Pressão Financeira do Grupo Pão de Açúcar
O Grupo Pão de Açúcar (PCAR3) inicia o ano de 2026 enfrentando uma significativa pressão financeira, com um total de R$ 1,7 bilhão em dívidas a vencer neste ano. A situação é ainda mais agravada pelo fato de a empresa ter encerrado 2025 com um capital circulante negativo de R$ 1,2 bilhão, o que indica que suas obrigações de curto prazo superam os recursos disponíveis em caixa.
Dívidas a Vencer
A maior parte dos vencimentos de dívida está concentrada em debêntures. Em maio, vencerão R$ 511 milhões da 18ª emissão (primeira série). Em julho, a empresa terá que pagar mais R$ 889 milhões da 20ª emissão (segunda série). Somados, esses valores totalizam R$ 1,4 bilhão que precisam ser quitados nos próximos cinco meses.
Além disso, existem aproximadamente R$ 254 milhões da 20ª emissão (terceira série), com vencimentos previstos entre 2026 e 2027, assim como um empréstimo de cerca de R$ 508 milhões, parte dele também com vencimento em curto prazo.
Endividamento e Contingências
O endividamento total da companhia é estimado em torno de R$ 4 bilhões, valor que ultrapassa a capitalização de mercado da empresa, que está próxima de R$ 1,5 bilhão.

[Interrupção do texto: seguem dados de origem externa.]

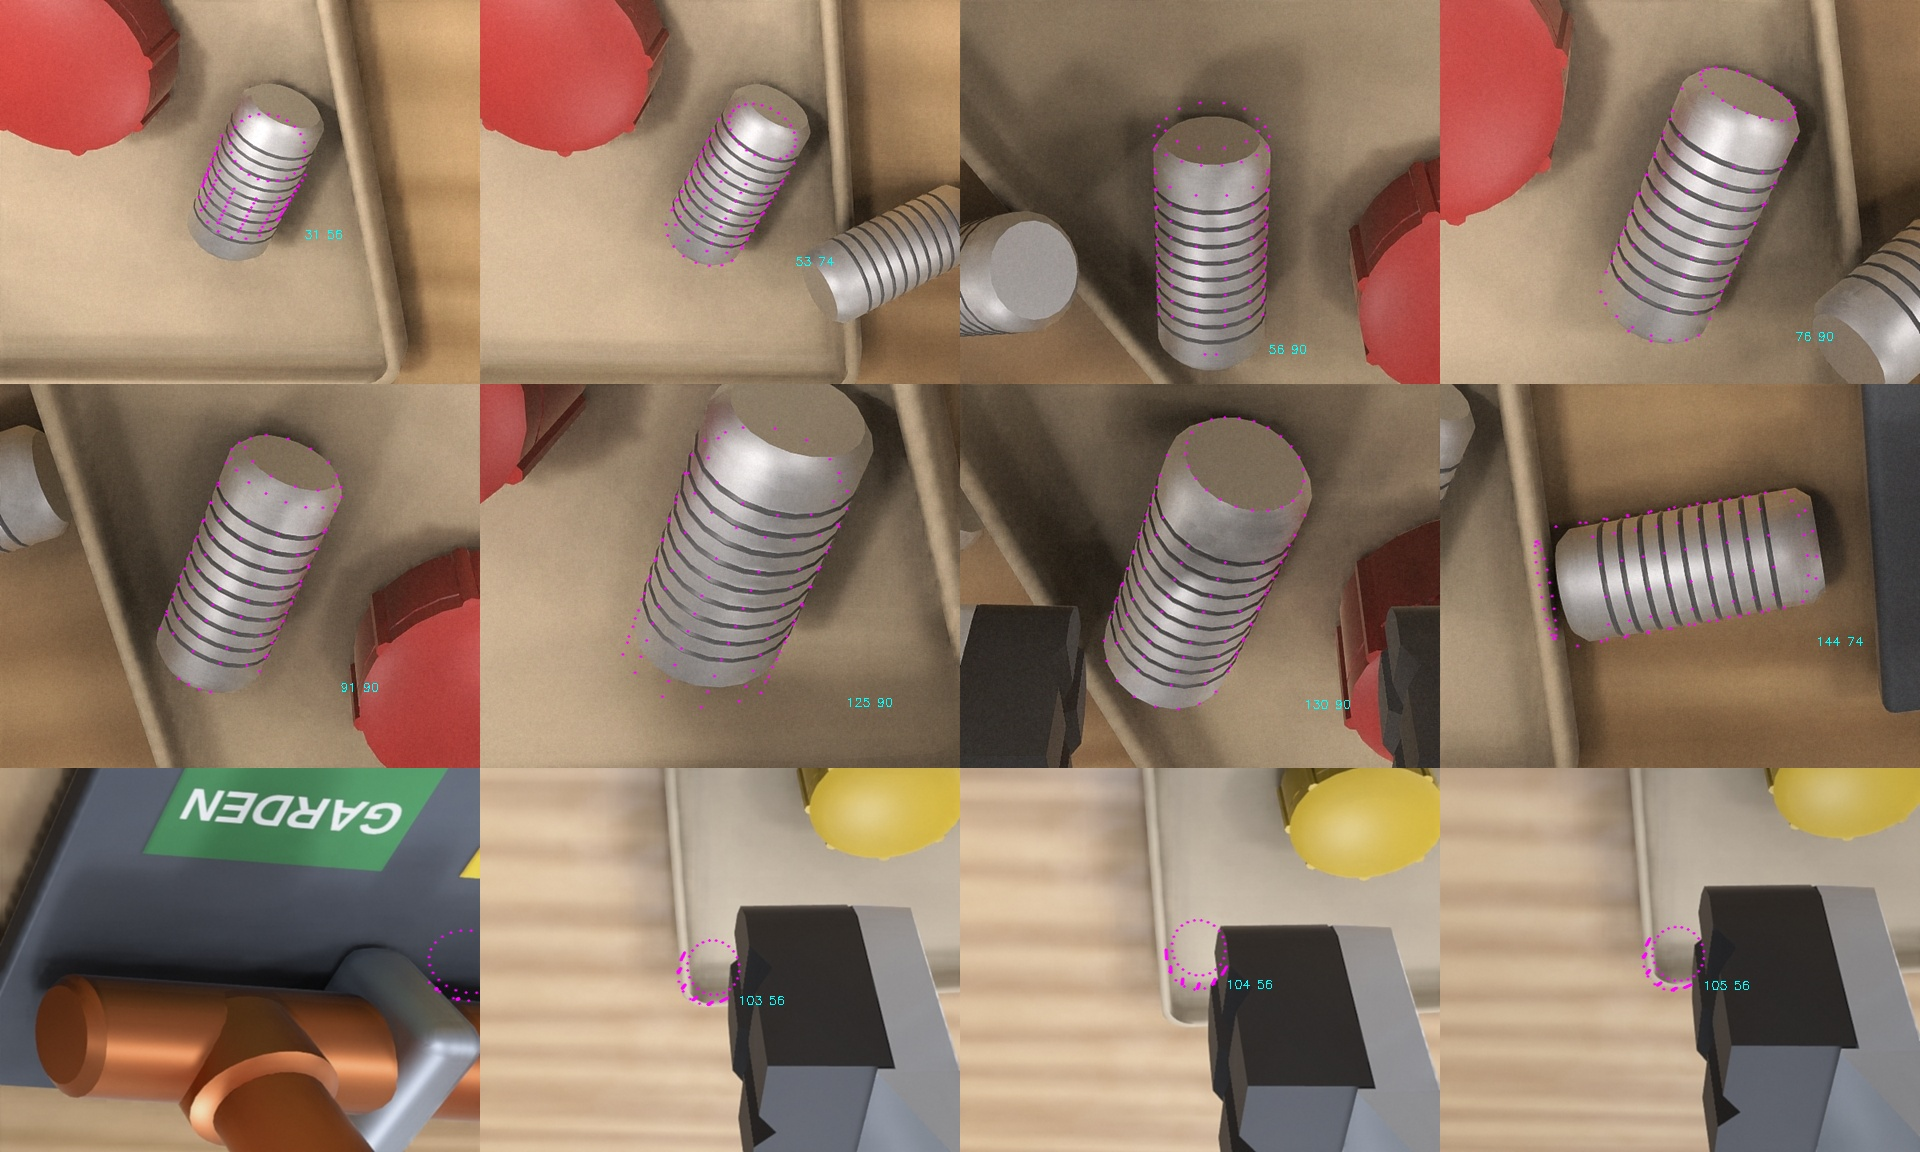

O balanço financeiro ainda revela R$ 16 bilhões em contingências tributárias classificadas como perdas possíveis, que não estão provisionadas, além de aproximadamente R$ 1 bilhão já provisionado como perda provável.
Apesar de a companhia dispor de R$ 1,7 bilhão em ativos fiscais diferidos e cerca de R$ 1,8 bilhão em créditos de PIS/Cofins, a efetivação desses valores está condicionada à geração futura de lucro, criando um cenário de incerteza, especialmente considerando o histórico recente de prejuízos da empresa.
Ações do GPA
O CEO Alexandre Santoro mencionou recentemente que a empresa está em tratativas para alongar suas dívidas junto aos credores. A estratégia traçada pela companhia prevê uma redução de pelo menos R$ 415 milhões na base de custos e despesas operacionais em 2026. Isso incluirá a revisão de contratos de serviços e consultorias, além de um corte significativo nos investimentos.
Os investimentos (capex) devem se situar entre R$ 300 milhões e R$ 350 milhões neste ano, praticamente metade do valor desembolsado anteriormente. A empresa optou pela suspensão de novas expansões e está focada na manutenção de suas lojas atuais. Além disso, a administração da empresa planeja incrementar a rentabilidade das unidades que estão apresentando desempenho inferior ao seu potencial, através da renegociação de contratos de aluguel e ajustes no sortimento de produtos oferecidos.
Perspectivas do Mercado
Para setores do mercado, a mera redução de custos pode não ser suficiente para restaurar o equilíbrio da estrutura de capital da empresa. Gestores estão considerando a hipótese de um aumento de capital pelos acionistas controladores, a família Coelho Diniz, o que poderia resultar na diluição significativa das ações dos investidores já existentes. Um relatório do banco Safra indicou que o consumo de R$ 786 milhões das reservas financeiras ao longo do último ano evidencia uma situação estrutural ainda delicada.
Caminho até a Atual Situação do GPA
A deterioração das operações da empresa nos últimos anos tem sido atribuída à perda de competitividade. A ascensão de redes de atacarejo pressionou as margens no segmento de preços, ao passo que consumidores de maior poder aquisitivo migraram para redes especializadas mais eficientes. Isso deixou a companhia numa posição intermediária difícil de sustentar no mercado.
No que diz respeito ao contexto societário, após anos sob a administração do grupo francês Casino, que enfrentou um endividamento significativo na Europa, a venda ou segregação de ativos relevantes reduziu a diversificação das operações do GPA. Como resultado, a empresa se vê com um portfólio menos diversificado e com um nível mais elevado de alavancagem financeira.